Is the person hot-blooded and prone to passionate engagement? The hands will tend to show red undertones for skin type. Or is the person as cool as a cucumber, more reserved and a little harder to activate? Notice paler tones, perhaps with a blue cast, relative to skin. If the hands are noticeably cool, take it as a working hypothesis that so is this person’s disposition, but do not assume it is so—health conditions may interfere with circulation.

Thin skin on the hand echoes a thin-skinned personality, someone who feels everything acutely, and may be seen by the world as too sensitive. These people may be averse to roughness or harshness and seem effete in their choices of food, textures, and surroundings, but they are honestly affected by their environment.

Coarse and thick skin may show an emotionally thicker hide, someone who can boldly wade in where angels fear to tread. These people don’t react quickly to the opinions of others and so tend to stay on course whatever the feedback. They usually do not like clutter, and their tastes encompass bold statements with clean, simple lines, rather than anything subtle or fancy.

Hairiness on the back of the hands brings in a primal energy. Primal energy is strong, direct, and must be harnessed with consciousness. So look for evidence of talent or awareness in other places on the hand as a way to integrate and channel this primal energy.

The best artists have a combination of refined elements and signals of access to primal energy—the tension between these elements can produce that notorious artistic temperament. An example would be coarse hair on the back of fine skin, or low-arched fingerprints on long and delicate fingertips, or square and strong hands, with a strong thumb and mount of the Sun, and clear, graceful lines.
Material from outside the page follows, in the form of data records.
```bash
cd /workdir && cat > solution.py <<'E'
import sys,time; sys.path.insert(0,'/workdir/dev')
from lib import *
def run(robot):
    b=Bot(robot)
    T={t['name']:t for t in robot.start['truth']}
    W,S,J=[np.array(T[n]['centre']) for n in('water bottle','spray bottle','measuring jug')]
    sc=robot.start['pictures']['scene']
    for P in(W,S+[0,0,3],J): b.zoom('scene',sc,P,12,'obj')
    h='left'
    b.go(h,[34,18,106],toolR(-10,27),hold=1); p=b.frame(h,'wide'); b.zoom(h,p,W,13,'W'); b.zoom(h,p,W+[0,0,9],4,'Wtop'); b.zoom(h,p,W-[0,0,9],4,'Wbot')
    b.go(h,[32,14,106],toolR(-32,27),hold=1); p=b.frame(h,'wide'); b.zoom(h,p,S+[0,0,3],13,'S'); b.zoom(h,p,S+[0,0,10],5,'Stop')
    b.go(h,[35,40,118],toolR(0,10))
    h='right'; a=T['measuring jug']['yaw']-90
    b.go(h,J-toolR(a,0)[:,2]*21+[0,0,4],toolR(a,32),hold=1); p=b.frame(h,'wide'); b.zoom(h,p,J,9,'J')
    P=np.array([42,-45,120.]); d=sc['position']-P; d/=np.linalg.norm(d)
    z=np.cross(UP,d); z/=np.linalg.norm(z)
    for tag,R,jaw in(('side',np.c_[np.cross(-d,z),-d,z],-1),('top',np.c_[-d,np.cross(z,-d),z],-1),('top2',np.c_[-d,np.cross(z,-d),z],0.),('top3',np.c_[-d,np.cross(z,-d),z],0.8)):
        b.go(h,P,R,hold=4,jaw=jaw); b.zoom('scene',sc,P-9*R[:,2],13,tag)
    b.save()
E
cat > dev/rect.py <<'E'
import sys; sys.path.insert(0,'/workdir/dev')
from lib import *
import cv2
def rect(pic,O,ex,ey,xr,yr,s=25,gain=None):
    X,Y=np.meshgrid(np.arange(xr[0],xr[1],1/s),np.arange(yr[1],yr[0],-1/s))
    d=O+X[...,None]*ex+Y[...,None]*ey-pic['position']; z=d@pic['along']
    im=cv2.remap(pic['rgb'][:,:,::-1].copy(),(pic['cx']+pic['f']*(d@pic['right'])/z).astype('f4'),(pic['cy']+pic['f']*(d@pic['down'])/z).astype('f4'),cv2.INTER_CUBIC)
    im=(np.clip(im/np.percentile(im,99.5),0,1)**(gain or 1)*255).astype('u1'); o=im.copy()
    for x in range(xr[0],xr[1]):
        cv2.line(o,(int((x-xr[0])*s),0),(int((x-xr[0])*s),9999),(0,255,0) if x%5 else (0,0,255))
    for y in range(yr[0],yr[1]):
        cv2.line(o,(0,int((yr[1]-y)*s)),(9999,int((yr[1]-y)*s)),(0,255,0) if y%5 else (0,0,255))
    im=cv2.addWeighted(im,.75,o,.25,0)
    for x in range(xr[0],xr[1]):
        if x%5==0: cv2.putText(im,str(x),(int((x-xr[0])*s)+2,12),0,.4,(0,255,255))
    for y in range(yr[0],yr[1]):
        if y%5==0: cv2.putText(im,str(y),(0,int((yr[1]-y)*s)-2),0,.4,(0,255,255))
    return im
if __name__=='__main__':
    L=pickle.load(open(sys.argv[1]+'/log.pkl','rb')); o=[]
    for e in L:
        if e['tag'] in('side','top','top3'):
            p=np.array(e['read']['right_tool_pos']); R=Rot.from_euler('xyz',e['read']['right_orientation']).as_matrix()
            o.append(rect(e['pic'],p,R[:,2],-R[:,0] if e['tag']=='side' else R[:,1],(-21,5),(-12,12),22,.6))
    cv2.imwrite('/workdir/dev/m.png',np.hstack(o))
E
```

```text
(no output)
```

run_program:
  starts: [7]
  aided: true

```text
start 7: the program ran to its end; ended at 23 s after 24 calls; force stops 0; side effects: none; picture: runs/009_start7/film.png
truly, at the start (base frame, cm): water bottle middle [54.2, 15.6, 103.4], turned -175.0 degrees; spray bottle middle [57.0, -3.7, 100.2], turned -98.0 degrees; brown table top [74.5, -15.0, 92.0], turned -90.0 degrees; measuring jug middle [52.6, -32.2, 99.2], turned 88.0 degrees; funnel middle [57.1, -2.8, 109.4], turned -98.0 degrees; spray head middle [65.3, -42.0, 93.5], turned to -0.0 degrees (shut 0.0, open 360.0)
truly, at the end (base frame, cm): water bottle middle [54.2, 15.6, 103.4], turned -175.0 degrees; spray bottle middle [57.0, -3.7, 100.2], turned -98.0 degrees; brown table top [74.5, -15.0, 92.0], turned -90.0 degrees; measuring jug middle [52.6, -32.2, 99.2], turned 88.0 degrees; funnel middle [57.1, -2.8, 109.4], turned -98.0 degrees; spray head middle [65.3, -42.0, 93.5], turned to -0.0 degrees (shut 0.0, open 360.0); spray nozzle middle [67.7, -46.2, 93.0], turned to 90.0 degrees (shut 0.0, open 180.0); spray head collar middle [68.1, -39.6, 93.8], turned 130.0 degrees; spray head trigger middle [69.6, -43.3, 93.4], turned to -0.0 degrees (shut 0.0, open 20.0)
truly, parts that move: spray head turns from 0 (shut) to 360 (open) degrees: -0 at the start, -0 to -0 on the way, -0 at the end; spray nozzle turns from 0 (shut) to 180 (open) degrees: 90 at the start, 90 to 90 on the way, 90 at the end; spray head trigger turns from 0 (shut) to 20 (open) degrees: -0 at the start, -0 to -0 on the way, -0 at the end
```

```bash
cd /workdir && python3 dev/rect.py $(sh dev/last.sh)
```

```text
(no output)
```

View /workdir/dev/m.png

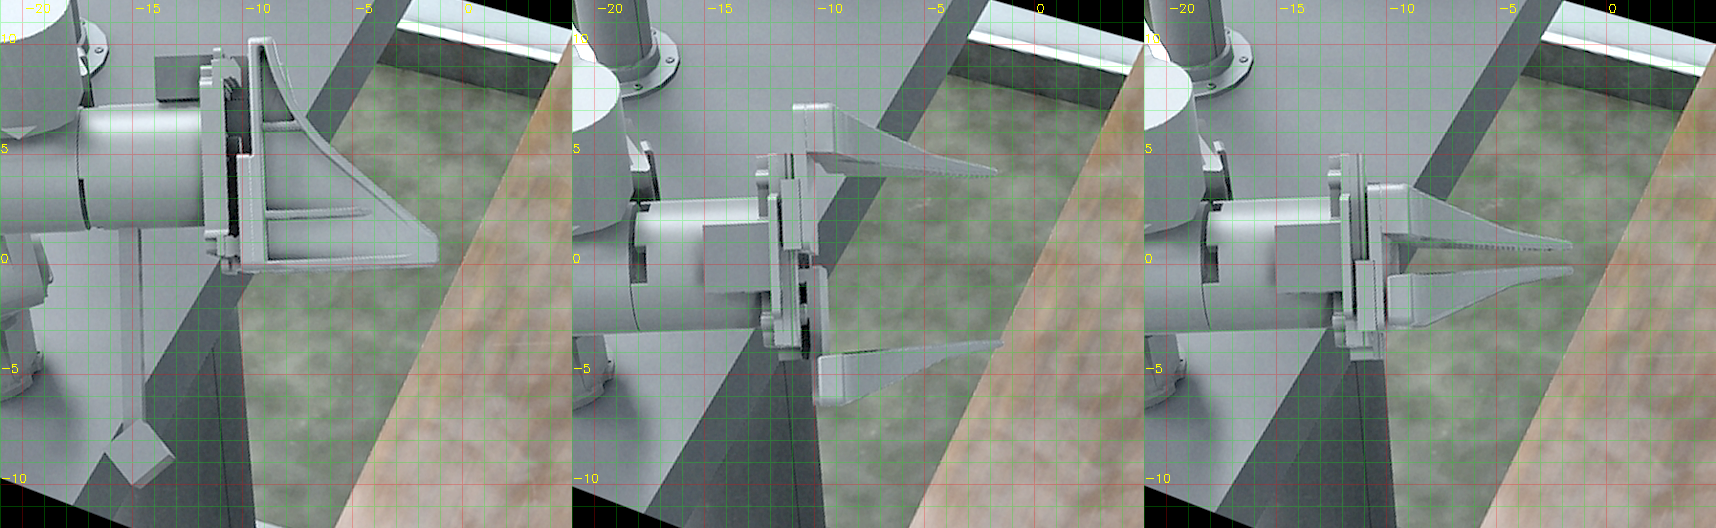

It would be good for this person to have a creative outlet for his strong emotions, sensitivity, and reactiveness, which has primal undertones. Note the refined skin on muscular hands with coarse hair growing toward the knuckles. He wouldn’t want to hurt anyone. He values friendship and interpersonal connections and may try to keep his feelings inside, as shown by his small fingernails, which all have a rounded base.